Se durante os primeiros quarenta anos de sua existência o cristianismo se dividiu basicamente entre judeus e gentios nos próximos séculos as divisões internas do cristianismo se multiplicaram em proporções inimagináveis para os cristãos do primeiro século. De acordo com Jhonson, isso se deveu principalmente devido à vocação de atrair os diferentes grupos sociais e culturais contido dentro da ideologia cristã.

A existência desses diferentes grupos sócio - culturais no interior do cristianismo levou a um problema que tem desafiado a Igreja ao longo dos séculos. Os diferentes grupos de cristãos, preocupados em buscar uma resposta racional a sua fé encontravam diferentes alternativas para explicar a verdade. A acomodação dessas diferentes idéias e a formação de um sistema teológico e ideológico próprio foi o segundo desafio da Igreja.

Para responder a esse desafio a Igreja se preocupou em instituir um cânone dos escritos cristãos bem como em estabelecer uma hierarquização mais complexa em seu interior. Tanto o cânone quanto a hierarquização da Igreja estavam ligados a um fator, a origem apostólica.

Dessa forma a Igreja estabeleceu que apenas documentos escritos pelos apóstolos originais ou a alguém diretamente ligados a esses teriam valor normativo nas questões religiosas ou teológicas. Quanto à supremacia das diferentes congregações, seriam considerados importantes aqueles que tivessem sido originalmente dirigidas por um dos primeiros vultos cristãos. Segundo essa idéia, esses apóstolos que haviam recebido autoridade diretamente de Cristo ao lhe impor as mãos transferiram esse poder aos seus sucessores graças à transmissão feita através do mesmo rito.
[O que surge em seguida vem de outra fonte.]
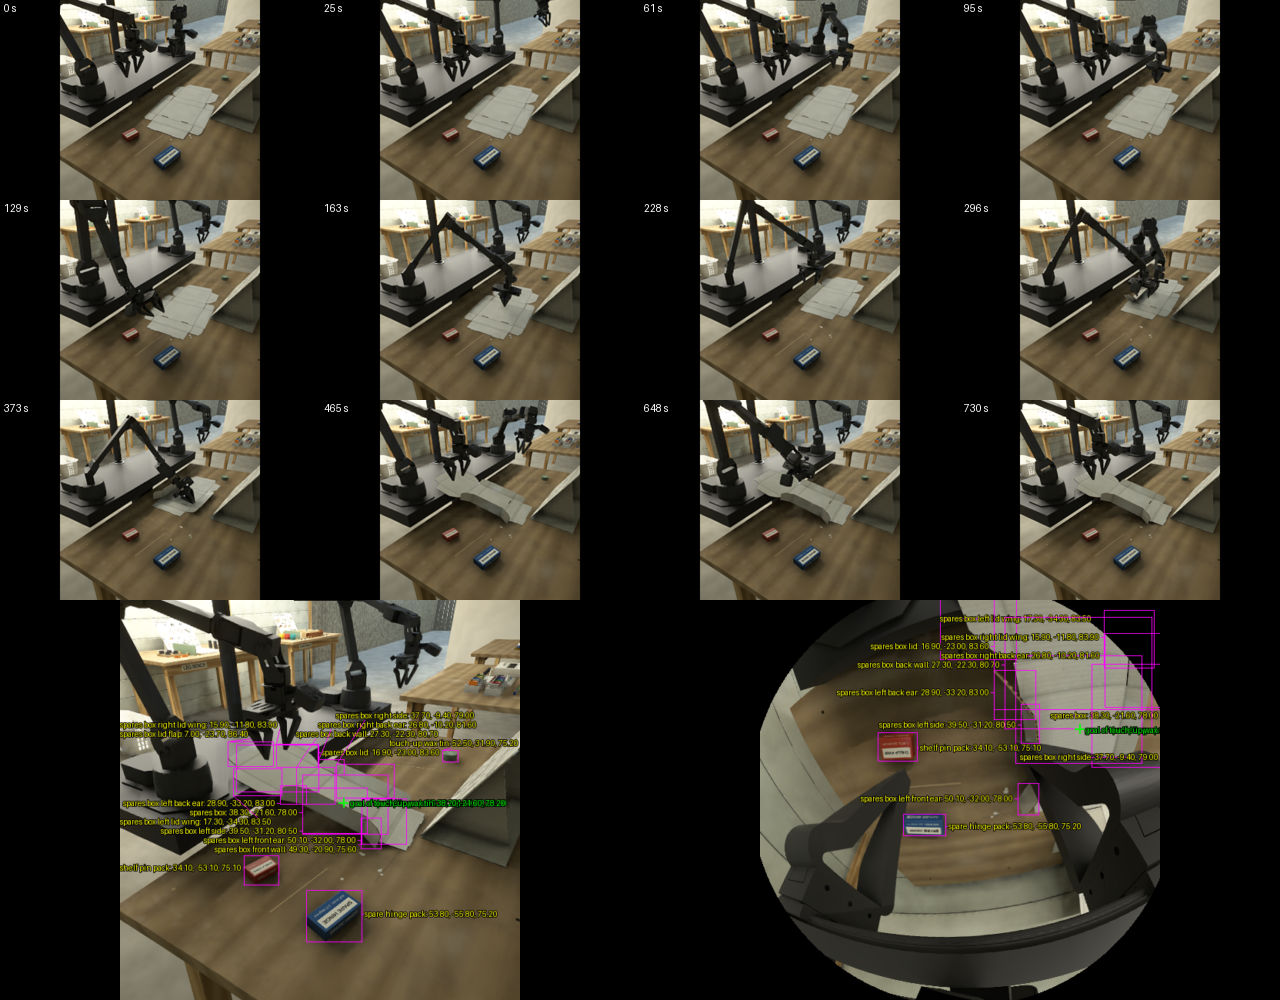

O surgimento e existência de novas heresias durante os primeiros séculos do cristianismo foi um poderoso fator na criação de um cânon ortodoxo, bem como da progressiva hierarquização da Igreja. Esse processo de hierarquização se completou com a oficialização do cristianismo no início do século IV por parte do imperador Constantino.

Constantino se tornou imperador no início do século quatro, após derrotar Majêncio na ponte do rio Mílvio e no ano 313 juntamente com seu co-imperador Licínio tornou a religião cristã oficial dentro do Império Romano. Esse ato pode ser considerado como a conseqüência lógica de um processo que vinha se desenvolvendo desde a metade do século III. Nesse momento os cristãos eram um grupo numeroso e ao mesmo tempo muito bem organizado. Eram muito mais homogêneos em suas práticas e posições diante do Império. O cristianismo, nesse período se tratava de uma opção universalista à antiga e decadente religião civil romana. Nesse momento o velho Império tinha de tomar uma decisão: exterminá-la ou oficializá-la. Constantino optou por seguir o segundo caminho.

Constantino era um líder de visão reconciliadora e foi com o objetivo de manter vivo o Império romano que elaborou o edito de Milão. O problema é que a Igreja, agora apoiada pela máquina estatal, tratou de firmar-se como representante única do cristianismo e passou a perseguir aqueles que representassem ameaça a seus ideais de supremacia. A máquina estatal muitas vezes foi colocada a serviço da ortodoxia, por entender que uma ameaça à mesma representava também risco a ordem estabelecida.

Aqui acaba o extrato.